The act contained three major opportunities for emissions reductions, he said: a clean energy tax credit to reduce the cost of wind, solar and battery investments; a fee to reduce methane emissions and leaks; and tax credits for electric vehicles to help reduce the upfront costs.

“Without the legislative measures, declaring a climate emergency doesn’t unlock the scale of investment in clean energy resources that is needed to meet these very ambitious emissions reduction goals,” he said.

The Oak Fire burns through Mariposa County in California on July 24. President Biden has come under pressure to declare a ‘climate emergency’ in the face of escalating crises fuelled by climate change [Noah Berger/AP Photo]

John Paul Mejia, national spokesperson for the Sunrise Movement political action group, first experienced the climate crisis at age 16. In 2017, Hurricane Irma forced him and his mom to evacuate their Miami home, along with a record-breaking 6.5 million other Florida residents who jammed the highways as they fled. Mejia’s home was spared, but he noticed that people faced disproportionate harms from the storm depending on their race and class.

The Sunrise Movement has previously urged Biden to treat climate change as an emergency. Asked whether the president was doing enough to address the climate crisis, Mejia was unequivocal: “No.”

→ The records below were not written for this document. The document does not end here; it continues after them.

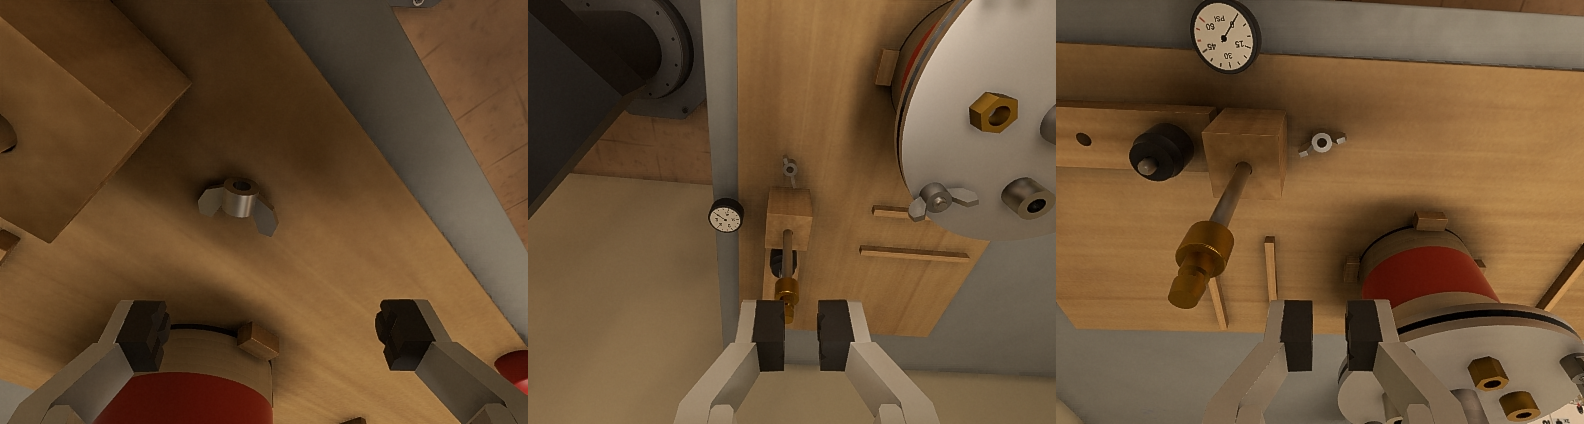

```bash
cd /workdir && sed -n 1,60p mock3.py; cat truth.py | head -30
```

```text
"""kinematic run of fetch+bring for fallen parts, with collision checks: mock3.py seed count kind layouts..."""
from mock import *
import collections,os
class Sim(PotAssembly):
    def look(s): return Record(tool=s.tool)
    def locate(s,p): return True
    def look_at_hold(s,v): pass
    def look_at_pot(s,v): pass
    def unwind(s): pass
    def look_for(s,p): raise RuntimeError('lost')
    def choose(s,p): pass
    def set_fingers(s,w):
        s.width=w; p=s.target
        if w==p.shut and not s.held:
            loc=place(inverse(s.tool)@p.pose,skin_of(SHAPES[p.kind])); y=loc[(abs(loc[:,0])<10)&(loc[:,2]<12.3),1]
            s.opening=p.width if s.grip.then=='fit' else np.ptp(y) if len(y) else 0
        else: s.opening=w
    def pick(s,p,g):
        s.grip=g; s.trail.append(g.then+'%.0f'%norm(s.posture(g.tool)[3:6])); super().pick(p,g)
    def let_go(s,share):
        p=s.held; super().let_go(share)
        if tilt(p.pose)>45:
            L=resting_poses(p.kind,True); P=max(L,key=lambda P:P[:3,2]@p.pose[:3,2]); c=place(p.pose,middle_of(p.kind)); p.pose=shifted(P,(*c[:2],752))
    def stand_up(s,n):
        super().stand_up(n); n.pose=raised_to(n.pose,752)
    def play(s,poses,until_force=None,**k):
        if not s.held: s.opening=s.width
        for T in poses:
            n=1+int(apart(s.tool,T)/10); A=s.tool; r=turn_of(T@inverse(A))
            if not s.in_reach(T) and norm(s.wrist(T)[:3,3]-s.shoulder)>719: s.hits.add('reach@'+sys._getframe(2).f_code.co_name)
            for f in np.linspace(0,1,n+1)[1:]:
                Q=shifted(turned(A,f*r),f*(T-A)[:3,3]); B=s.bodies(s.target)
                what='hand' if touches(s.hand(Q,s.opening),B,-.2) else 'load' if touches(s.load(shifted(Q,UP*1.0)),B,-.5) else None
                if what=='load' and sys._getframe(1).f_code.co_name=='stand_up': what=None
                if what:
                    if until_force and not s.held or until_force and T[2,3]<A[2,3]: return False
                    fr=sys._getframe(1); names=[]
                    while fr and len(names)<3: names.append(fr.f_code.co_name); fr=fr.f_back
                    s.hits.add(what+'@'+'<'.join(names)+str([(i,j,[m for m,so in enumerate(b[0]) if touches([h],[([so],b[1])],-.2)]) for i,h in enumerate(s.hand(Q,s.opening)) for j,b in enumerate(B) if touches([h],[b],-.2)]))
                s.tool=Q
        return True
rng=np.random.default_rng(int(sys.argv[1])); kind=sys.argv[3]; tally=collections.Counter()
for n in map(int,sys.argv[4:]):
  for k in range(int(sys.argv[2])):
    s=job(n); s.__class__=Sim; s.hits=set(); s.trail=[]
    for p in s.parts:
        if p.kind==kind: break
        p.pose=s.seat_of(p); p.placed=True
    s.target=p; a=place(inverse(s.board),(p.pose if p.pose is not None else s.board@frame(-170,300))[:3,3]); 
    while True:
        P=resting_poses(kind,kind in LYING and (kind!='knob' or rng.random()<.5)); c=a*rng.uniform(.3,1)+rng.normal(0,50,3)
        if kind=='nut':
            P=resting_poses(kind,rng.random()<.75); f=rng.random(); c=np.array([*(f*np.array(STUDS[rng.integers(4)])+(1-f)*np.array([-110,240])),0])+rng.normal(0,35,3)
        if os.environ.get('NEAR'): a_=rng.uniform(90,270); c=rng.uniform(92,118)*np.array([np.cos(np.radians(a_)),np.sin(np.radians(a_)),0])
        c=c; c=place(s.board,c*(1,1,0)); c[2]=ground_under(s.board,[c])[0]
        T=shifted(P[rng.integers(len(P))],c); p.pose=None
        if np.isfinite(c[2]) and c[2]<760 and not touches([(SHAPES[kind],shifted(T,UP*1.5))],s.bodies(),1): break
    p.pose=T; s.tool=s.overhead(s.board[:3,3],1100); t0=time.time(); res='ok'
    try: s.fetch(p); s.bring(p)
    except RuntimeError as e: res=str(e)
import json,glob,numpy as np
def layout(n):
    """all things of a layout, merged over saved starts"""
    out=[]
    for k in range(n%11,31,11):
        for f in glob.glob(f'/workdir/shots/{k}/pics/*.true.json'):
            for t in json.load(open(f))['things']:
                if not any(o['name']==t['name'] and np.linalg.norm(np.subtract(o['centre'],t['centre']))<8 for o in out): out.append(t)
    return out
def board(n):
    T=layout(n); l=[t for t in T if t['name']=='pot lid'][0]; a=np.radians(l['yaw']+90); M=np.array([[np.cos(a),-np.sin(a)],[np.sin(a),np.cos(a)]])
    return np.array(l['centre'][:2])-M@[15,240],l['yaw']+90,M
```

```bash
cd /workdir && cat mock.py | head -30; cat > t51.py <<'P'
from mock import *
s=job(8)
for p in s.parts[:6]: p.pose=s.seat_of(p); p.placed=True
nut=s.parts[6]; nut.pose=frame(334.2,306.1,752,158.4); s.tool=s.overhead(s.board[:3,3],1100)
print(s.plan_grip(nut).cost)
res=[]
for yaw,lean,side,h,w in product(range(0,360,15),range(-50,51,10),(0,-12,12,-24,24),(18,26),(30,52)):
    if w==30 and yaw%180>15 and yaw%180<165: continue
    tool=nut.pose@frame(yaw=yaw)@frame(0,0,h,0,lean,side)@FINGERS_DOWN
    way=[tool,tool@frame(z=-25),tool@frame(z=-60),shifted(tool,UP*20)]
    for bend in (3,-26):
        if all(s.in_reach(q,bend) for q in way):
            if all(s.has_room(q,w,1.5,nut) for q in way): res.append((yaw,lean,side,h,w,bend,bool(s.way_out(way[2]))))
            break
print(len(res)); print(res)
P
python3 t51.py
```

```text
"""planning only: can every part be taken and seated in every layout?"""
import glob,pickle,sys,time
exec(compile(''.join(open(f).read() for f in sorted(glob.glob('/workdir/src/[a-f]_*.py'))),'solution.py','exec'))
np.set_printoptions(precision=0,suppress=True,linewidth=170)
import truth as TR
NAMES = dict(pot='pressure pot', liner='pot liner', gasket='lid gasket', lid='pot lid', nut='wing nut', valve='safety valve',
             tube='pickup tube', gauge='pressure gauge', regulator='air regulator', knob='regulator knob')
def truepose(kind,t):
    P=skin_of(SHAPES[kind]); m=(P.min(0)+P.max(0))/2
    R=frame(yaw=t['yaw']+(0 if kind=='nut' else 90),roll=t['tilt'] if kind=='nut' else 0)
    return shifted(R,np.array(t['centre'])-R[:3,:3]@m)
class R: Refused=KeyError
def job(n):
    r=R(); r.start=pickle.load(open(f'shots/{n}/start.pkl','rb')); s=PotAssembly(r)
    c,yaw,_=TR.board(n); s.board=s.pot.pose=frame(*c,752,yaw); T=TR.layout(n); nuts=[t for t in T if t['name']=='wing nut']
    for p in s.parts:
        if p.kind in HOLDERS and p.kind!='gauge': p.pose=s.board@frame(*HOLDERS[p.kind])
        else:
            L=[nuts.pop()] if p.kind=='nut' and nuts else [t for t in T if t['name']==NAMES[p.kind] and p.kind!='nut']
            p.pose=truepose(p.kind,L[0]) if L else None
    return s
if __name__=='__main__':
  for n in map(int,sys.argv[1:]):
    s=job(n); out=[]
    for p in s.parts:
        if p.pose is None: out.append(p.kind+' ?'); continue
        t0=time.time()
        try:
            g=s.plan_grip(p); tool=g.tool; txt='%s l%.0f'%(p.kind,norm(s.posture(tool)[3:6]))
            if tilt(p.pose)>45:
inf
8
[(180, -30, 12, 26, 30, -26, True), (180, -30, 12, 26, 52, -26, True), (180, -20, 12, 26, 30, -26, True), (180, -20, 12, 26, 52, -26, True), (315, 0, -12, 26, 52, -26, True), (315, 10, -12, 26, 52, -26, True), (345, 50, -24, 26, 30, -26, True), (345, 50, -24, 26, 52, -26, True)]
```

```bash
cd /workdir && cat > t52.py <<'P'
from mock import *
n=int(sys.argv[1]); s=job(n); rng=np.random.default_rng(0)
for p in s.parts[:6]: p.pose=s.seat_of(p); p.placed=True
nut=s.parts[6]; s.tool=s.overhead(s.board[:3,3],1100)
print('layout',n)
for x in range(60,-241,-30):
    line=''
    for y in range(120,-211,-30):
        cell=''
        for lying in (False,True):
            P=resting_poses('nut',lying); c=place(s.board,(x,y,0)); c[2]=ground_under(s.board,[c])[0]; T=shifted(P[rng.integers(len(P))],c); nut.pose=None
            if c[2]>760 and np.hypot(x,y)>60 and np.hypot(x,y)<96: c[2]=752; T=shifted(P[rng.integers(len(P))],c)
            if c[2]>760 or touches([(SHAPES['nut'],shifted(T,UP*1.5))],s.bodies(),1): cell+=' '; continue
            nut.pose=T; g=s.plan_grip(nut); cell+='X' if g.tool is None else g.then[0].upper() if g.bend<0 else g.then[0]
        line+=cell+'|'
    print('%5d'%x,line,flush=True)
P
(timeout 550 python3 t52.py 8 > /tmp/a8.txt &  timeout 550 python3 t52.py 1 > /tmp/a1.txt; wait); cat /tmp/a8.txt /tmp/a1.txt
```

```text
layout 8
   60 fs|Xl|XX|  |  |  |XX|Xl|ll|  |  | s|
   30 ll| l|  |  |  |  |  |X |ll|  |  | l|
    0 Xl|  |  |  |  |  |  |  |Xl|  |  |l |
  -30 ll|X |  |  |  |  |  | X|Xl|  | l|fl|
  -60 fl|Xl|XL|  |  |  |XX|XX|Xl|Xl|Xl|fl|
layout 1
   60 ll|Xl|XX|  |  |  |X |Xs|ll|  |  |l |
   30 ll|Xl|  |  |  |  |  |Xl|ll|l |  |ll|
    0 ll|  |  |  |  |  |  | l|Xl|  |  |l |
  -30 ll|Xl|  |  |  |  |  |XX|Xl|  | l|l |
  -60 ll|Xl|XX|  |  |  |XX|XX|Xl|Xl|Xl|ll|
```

Biden started strong with executive orders halting oil leasing in Alaska’s Arctic National Wildlife Refuge, cancelling the Keystone XL pipeline, and committing $10bn to a Civilian Climate Corps to employ people to take care of their communities – but since then, progress has stalled, Mejia said.

While Biden has supported offshore wind energy projects, he has also announced new oil and gas leases, breaking a campaign promise, and backed the construction of pipelines opposed by environmental groups and Indigenous communities. The recent Center for Biological Diversity report asserts that Biden’s record on climate action is “confused, breaks key campaign promises, and warrants clearer and more progressive leadership”.

“He has every opportunity to recommit to his climate mandate that young people and the vast majority of people across this country elected him on,” Mejia told Al Jazeera. “He can do that by activating emergency powers and delivering executive action to tackle the climate crisis.”